My lips tremble before I can stop it.

His expression tightens. “Vincenzo,” he says, and my name is a warning and a plea at once.

“I couldn’t stay in bed. I was watching you sleep and thinking about what I did to you, and I couldn’t breathe.

You were finally sleeping—really sleeping.

And I didn’t want to wake you because God knows you need it.

I tried to be quiet, but I…” My voice breaks.

“I keep seeing your face on that beach. I keep hearing what you said. That you came here alone with my ring, and I stayed dead for a month while you—”

“Stop,” he says. “Your guilt isn’t heavier in the bedroom than it is in the living room.”

I shake my head. “No, Nikolaj, I need to say it because if I don’t, it sits in me like poison.”

The tears spill again, and this time I don’t try to hide them.

“I did it for us, and I hate that I can even say that. I did it so we could have this. So Rome couldn’t drag me back.

So Arabella could have Marie. So Salvatore could take what was left and stabilize the Families.

So you and I could be here without every structure in our lives sharpening itself against us.

I did it for us; I know I did.” My breath stutters. “And it still feels unforgivable.”

Pain moves over his face, not the old explosive kind from the beach, not that first raw devastation. This is quieter; a wound learning how to stay open without bleeding everything out at once.

“I hate myself for what I did to you,” I whisper.

“I didn’t want to stay away that long. I was going to contact you as soon as I woke up properly.

Nikolaj, I tried. I pulled lines out, I fought them, I kept asking for you, and then the infection hit, and everything got worse.

Kieran kept telling me if I moved too soon, I’d lead them straight to you.

I hated him for it.
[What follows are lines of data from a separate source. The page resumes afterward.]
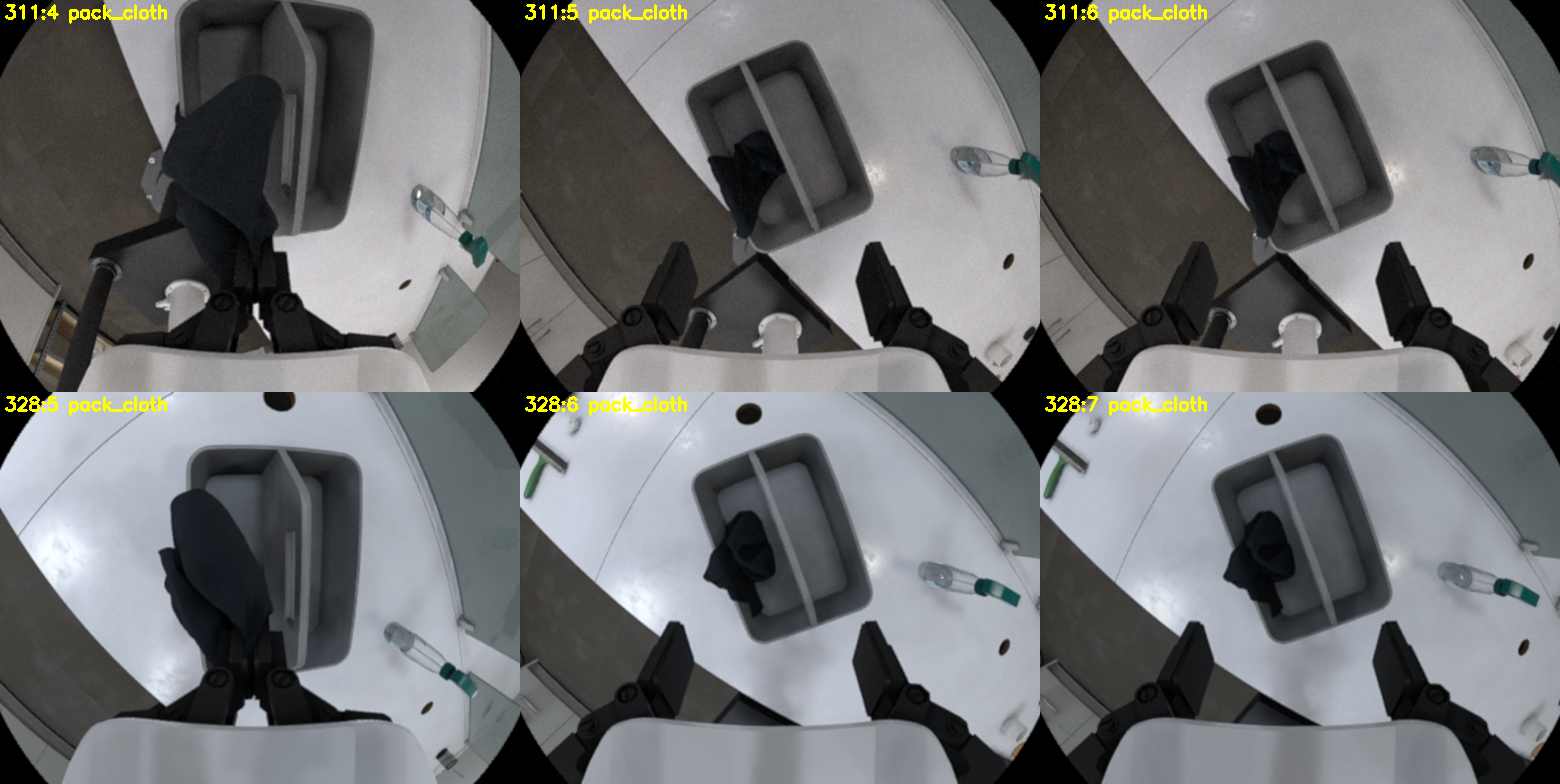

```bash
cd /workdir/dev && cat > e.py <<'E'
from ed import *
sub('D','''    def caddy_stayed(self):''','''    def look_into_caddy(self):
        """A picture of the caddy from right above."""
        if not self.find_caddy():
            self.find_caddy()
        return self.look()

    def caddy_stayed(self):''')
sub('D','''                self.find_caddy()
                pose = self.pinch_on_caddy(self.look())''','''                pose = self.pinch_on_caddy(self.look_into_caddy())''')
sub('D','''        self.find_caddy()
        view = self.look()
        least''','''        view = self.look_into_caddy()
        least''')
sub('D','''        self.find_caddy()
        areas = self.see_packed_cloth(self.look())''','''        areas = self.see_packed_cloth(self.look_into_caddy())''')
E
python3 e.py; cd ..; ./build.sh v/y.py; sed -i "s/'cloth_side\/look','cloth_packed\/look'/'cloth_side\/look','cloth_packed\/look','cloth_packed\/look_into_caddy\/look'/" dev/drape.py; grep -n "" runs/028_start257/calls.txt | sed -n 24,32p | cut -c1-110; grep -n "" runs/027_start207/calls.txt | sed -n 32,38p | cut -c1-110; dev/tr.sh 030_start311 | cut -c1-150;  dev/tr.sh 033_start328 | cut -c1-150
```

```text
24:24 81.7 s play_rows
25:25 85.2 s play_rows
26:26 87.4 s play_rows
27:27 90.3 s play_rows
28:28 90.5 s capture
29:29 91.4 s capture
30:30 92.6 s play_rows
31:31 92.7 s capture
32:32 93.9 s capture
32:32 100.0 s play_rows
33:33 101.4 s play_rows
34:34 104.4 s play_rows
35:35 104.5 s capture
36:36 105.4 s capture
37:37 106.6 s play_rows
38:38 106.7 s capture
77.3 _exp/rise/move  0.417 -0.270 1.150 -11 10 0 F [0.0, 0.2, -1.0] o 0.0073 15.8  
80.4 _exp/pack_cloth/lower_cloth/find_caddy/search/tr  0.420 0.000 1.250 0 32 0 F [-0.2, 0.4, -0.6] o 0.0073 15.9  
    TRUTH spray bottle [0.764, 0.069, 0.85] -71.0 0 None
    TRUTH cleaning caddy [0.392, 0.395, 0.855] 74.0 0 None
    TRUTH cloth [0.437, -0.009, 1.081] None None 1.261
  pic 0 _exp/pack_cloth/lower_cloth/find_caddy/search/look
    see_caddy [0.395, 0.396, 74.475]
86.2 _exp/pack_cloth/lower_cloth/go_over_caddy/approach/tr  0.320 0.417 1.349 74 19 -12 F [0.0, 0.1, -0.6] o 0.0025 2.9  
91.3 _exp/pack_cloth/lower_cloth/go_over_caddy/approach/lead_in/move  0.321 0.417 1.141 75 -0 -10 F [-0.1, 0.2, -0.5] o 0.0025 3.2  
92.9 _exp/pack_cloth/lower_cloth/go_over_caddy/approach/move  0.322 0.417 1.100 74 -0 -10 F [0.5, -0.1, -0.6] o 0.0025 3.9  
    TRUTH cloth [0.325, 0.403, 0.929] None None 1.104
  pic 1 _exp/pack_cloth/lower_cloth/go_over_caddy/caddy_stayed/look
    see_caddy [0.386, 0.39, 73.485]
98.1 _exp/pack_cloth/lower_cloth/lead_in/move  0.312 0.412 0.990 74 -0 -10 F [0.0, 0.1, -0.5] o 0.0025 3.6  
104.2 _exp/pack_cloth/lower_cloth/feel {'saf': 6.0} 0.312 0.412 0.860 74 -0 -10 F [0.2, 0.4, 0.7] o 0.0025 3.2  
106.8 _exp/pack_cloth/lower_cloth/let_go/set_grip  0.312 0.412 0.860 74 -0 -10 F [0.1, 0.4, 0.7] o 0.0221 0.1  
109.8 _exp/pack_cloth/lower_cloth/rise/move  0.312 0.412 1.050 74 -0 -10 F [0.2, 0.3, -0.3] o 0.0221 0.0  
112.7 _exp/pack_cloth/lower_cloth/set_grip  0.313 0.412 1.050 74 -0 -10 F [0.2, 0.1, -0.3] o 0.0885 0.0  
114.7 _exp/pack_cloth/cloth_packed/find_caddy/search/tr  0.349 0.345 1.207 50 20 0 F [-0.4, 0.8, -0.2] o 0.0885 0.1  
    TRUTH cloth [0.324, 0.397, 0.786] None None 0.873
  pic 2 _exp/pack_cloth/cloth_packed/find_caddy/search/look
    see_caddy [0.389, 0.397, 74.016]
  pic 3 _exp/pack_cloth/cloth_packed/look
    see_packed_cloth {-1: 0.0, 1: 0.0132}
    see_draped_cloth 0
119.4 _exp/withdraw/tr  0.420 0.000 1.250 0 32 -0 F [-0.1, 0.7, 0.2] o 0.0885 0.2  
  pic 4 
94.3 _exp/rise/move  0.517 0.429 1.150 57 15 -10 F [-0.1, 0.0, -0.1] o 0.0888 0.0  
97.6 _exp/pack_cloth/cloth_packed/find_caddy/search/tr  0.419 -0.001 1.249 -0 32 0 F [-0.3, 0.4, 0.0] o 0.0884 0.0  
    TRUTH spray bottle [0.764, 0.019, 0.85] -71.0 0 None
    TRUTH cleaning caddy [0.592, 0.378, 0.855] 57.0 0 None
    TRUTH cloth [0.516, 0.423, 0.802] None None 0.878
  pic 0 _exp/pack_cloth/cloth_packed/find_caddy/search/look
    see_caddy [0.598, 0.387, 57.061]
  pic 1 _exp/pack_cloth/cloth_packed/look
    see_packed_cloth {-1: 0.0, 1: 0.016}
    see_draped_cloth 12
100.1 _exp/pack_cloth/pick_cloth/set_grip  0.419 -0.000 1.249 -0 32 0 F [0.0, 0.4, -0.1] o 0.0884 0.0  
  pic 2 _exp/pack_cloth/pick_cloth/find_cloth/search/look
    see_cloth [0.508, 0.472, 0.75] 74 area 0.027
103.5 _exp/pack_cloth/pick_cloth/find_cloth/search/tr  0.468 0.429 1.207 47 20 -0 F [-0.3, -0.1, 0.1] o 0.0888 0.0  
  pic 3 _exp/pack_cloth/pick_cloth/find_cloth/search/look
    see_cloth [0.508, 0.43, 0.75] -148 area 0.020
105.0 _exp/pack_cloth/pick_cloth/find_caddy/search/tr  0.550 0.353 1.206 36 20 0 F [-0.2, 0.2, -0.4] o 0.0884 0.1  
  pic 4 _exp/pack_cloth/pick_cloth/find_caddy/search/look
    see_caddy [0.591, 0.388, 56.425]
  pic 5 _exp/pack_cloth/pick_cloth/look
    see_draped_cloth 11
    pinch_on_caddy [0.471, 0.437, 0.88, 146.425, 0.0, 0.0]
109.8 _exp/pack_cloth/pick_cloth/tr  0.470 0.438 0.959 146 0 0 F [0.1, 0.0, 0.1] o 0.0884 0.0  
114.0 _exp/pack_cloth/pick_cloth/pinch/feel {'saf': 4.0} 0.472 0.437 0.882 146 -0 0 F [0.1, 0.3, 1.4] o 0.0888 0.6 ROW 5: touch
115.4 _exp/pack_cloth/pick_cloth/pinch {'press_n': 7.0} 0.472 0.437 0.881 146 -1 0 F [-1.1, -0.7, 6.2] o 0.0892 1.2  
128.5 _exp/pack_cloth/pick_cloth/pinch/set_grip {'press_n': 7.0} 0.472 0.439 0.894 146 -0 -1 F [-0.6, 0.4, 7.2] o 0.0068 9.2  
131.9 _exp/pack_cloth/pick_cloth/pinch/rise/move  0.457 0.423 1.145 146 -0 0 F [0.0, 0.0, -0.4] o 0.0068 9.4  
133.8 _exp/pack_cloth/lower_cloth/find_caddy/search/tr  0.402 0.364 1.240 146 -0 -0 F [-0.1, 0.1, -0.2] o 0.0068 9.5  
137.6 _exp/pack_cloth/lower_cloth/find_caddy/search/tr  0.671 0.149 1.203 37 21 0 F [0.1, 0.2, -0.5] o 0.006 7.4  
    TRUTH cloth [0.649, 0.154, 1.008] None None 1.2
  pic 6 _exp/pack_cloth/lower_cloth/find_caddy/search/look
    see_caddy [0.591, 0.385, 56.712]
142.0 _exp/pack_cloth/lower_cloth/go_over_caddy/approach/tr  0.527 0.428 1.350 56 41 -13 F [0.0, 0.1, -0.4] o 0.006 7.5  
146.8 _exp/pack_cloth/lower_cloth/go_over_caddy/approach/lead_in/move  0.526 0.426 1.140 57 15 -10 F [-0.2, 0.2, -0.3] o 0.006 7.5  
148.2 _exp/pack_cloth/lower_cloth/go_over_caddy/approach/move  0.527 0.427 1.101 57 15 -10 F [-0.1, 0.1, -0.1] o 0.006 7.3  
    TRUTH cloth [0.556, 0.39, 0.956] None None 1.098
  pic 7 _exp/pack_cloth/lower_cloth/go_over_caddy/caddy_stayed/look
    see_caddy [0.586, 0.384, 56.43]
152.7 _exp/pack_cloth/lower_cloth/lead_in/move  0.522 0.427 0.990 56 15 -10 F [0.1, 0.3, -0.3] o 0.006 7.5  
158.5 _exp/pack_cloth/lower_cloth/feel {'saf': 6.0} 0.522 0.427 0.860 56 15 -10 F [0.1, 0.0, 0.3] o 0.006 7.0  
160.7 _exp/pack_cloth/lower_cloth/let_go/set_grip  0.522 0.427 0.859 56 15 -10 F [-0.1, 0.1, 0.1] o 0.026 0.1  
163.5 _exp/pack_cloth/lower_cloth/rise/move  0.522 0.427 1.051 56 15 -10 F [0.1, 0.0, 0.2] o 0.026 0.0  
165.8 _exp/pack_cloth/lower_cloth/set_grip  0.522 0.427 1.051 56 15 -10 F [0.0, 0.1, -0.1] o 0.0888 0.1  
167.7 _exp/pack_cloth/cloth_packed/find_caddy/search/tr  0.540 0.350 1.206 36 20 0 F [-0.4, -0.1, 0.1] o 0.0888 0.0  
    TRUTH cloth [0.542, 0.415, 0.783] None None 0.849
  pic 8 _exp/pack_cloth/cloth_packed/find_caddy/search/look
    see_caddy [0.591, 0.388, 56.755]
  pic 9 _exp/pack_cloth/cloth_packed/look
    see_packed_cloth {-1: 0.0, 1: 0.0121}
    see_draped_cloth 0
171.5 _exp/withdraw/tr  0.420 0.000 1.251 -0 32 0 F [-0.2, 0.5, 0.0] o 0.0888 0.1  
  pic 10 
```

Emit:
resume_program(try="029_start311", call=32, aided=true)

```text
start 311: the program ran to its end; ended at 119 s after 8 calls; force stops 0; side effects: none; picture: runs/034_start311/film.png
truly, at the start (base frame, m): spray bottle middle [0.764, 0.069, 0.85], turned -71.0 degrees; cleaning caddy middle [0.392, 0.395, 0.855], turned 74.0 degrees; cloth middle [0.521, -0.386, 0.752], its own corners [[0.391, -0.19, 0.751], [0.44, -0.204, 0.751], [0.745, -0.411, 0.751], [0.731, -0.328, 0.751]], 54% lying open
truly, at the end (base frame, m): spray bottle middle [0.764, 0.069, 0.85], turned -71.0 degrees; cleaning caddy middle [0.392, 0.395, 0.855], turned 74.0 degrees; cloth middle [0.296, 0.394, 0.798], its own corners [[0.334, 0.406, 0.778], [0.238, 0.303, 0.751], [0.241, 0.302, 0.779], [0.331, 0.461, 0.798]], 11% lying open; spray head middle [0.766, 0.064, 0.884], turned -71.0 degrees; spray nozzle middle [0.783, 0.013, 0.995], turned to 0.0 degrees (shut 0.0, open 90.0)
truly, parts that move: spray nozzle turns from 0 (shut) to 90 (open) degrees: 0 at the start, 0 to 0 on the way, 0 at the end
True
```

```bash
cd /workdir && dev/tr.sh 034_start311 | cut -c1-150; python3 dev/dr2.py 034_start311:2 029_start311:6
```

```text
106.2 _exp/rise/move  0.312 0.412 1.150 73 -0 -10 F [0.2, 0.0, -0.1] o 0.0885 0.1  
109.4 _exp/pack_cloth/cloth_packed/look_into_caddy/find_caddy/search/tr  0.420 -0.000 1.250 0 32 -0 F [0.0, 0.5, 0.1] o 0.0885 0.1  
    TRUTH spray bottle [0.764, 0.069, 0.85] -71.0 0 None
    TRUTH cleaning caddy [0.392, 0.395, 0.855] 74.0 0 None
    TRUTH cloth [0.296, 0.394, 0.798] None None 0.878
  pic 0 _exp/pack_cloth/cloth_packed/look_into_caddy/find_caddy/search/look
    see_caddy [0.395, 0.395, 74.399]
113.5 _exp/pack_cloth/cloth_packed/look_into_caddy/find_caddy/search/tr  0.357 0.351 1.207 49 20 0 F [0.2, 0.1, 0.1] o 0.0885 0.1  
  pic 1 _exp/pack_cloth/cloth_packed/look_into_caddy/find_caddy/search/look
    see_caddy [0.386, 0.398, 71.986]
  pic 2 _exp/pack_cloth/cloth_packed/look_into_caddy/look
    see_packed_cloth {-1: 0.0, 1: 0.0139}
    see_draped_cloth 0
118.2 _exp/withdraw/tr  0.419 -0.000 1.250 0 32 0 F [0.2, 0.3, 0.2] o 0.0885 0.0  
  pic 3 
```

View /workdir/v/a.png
I still hate him for being right.

I kept thinking every hour I waited was another hour of damage I couldn’t undo, but I couldn’t get to you without risking bringing the whole thing down on your head. ”

His hand stays on my face and his thumb moves once under my eye, catching a tear I hadn’t realized had fallen. He looks at the tear on his skin as if it has offended him personally.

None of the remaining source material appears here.